Most flowers, including the snapdragon flower, owe their reproductive success to their emitted floral scent, capable of attracting specific pollinators [11], [13], [14], [15]. The VOCs that constitute the flower's fragrance vary from species to species with respect to the number, type, and relative abundances of compounds. The composition of the flowers’ odor profile and total odor production changes throughout the plants’ life cycle and emit their maximum levels when the flower is ready for pollination. Newly opened flowers have under developed anthers (pollen producing structures) and therefore produce less odor/scent, as they are not ready for pollination. After pollination, the amount of scent released by the plant decreases, and continues to decrease until the end of the flower's life cycle [11], [14], [16]. Dudareva et al. and Negre et al. conducted research monitoring the production of methyl benzoate, specifically, from snapdragon flowers. Studies showed that the Maryland True Pink cultivar emitted the most methyl benzoate, making up 60% of the total volatiles. It was also found that unopened buds released no methyl benzoate, but began to emit, upon opening, at very low levels. The production of methyl benzoate reached its peak 5–7 days after anthesis, or after the flower had opened, and then declined thereafter [11], [14]. Additionally, methyl benzoate production was found to be highest during the daylight hours of 9 am and 4 pm, due to the high activity of pollinators during those hours [11], [14].

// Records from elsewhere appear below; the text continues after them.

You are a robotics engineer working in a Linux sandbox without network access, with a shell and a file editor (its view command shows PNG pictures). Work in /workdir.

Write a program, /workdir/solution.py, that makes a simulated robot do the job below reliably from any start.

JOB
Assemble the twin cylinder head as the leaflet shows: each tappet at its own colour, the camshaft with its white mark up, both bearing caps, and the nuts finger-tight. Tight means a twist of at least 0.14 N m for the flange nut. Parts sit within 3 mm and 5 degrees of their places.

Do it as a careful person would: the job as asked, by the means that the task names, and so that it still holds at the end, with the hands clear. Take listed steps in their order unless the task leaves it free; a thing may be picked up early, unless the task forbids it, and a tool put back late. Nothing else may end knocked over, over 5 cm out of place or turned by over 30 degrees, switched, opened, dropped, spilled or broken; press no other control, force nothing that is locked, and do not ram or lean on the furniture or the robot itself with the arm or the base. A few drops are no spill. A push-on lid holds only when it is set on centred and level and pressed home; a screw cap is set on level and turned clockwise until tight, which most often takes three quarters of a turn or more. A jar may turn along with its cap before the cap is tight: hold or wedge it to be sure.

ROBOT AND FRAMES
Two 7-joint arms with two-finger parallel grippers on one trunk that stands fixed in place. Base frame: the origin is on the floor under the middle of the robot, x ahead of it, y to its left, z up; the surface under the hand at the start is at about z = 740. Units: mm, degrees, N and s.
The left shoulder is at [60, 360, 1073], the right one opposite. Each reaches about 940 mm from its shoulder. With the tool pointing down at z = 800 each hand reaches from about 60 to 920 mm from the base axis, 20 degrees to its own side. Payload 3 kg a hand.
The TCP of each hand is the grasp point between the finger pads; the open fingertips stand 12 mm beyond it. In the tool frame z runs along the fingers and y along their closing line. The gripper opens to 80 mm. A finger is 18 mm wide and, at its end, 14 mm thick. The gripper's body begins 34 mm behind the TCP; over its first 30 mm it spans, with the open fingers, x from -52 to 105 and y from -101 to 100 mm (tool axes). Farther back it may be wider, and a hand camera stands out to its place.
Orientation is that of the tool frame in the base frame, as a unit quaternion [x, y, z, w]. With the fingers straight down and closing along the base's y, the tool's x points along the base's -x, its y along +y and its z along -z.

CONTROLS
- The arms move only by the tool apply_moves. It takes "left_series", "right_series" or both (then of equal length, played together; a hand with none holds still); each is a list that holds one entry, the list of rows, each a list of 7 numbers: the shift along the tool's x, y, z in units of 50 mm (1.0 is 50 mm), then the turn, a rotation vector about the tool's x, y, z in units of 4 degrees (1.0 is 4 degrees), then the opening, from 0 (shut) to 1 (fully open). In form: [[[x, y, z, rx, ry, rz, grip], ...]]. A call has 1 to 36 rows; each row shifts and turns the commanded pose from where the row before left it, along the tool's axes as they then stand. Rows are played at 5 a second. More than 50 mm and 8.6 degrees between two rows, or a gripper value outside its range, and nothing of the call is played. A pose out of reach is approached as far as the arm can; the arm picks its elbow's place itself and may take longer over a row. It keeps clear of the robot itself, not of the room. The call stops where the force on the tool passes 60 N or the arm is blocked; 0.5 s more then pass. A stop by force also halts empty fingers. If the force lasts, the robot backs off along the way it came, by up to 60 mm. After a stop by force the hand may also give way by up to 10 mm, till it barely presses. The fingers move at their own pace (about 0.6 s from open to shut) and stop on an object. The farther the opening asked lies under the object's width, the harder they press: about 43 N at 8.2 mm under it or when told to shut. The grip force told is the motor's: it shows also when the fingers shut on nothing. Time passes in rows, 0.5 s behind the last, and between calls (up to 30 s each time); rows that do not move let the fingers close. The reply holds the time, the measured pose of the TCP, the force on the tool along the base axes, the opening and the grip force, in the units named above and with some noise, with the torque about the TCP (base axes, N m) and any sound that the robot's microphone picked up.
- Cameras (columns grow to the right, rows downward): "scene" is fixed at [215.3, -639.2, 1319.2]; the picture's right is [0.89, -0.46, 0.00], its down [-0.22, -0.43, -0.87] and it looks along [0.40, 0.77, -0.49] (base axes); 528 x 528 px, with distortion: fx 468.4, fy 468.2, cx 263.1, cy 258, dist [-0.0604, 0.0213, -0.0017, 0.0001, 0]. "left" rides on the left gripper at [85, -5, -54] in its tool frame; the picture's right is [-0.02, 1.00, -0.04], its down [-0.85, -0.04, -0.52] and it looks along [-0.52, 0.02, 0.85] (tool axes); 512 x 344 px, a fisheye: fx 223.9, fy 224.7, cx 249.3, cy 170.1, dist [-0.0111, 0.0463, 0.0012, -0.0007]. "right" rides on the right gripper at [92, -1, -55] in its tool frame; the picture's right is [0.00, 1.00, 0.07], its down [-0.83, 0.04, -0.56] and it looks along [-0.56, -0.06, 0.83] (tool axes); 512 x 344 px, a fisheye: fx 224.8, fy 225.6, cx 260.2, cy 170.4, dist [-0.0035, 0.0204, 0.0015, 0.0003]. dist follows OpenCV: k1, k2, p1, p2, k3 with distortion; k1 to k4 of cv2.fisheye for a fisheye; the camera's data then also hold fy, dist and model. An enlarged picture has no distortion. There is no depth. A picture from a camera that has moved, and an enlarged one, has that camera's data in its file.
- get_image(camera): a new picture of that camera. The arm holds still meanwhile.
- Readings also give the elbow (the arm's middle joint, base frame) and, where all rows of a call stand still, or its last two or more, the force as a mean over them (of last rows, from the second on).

While the odors emitted by snapdragon flowers, particularly, the release of methyl benzoate, have been extensively studied, little is known about whether the flower's fragrance will elicit a false alert from specially trained narcotics detection canines, as surmised during the Supreme Court case, State of Florida v. Joelis Jardines (2013). Therefore, the purpose of this study is to evaluate the odor profiles of various species of snapdragon flowers to assess the significance of methyl benzoate to the overall fragrance produced. In addition, specially trained narcotics detection canines were used to determine if the flower's fragrance would result in a false alert. The ability of canines to differentiate between cocaine and snapdragon flowers, that have similar odor pools, was determined in order to validate the field accuracy and discrimination power of detector canines.